Die Europäische Kommission hat einen Entwurf einer Kommissionsverordnung (SANTE/1575/2025) veröffentlicht, mit Vorschlägen zur Änderung der Verordnung (EG) Nr. 1925/2006 bezüglich der Verwendung von Monacolinen aus Rotschimmelreis in Lebensmitteln und Nahrungsergänzungsmitteln.
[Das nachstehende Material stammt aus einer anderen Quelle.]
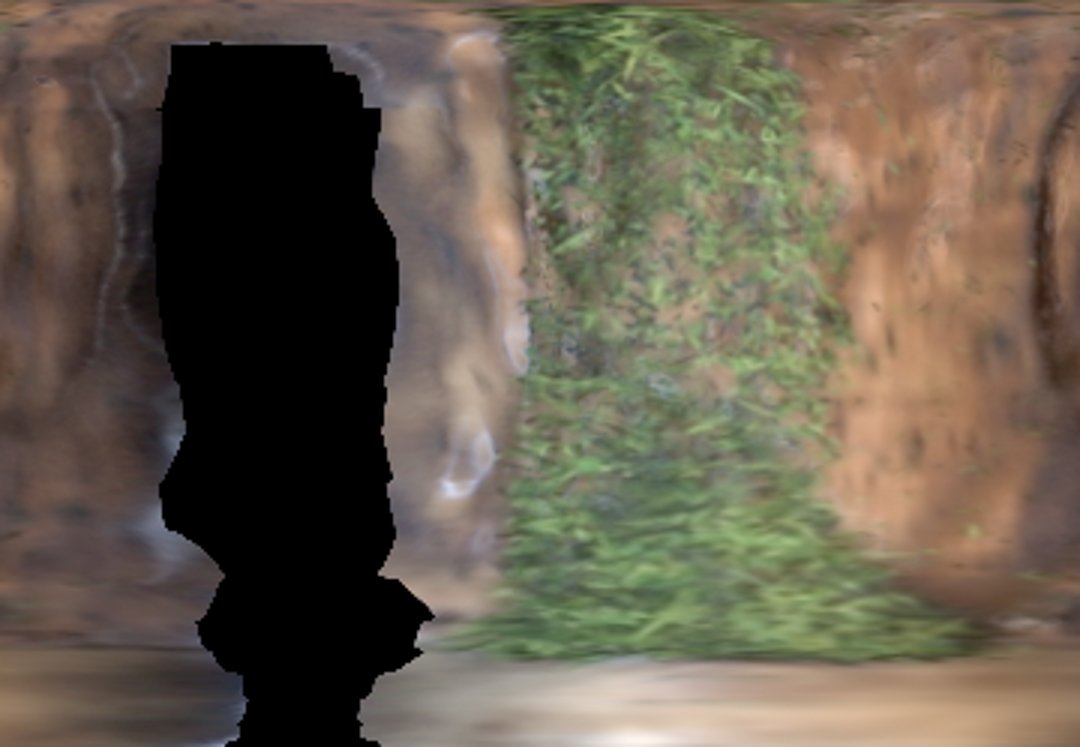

Zuvor war die Verwendung von Monacolinen aus Rotschimmelreis gemäß der Kommissionsverordnung (EU) 2022/860 auf weniger als 3 mg pro Tagesportion beschränkt und aufgrund von Sicherheitsbedenken einer Unionsprüfung unterzogen worden. Die Beschränkung basierte auf einer wissenschaftlichen Stellungnahme der Europäischen Behörde für Lebensmittelsicherheit aus dem Jahr 2018, die darauf hinwies, dass die Exposition gegenüber Monacolinen bei Aufnahmemengen von nur 3 mg pro Tag zu schwerwiegenden unerwünschten Wirkungen führen könnte, insbesondere auf das muskuloskelettale System (einschließlich Rhabdomyolyse) und die Leber.

Nach weiteren Einreichungen von Interessengruppen und einer erneuten Bewertung gab die Europäische Behörde für Lebensmittelsicherheit am 29. Januar 2025 eine neue wissenschaftliche Stellungnahme heraus, in der sie zu dem Schluss kam, dass die zusätzlichen Daten die Sicherheit von Monacolinen aus Rotschimmelreis bei Aufnahmemengen unter 3 mg/Tag nicht belegen konnten. Die EFSA erklärte außerdem, dass es nicht möglich sei, eine tägliche Aufnahmemenge zu ermitteln, die für die allgemeine Bevölkerung oder gefährdete Gruppen sicher wäre.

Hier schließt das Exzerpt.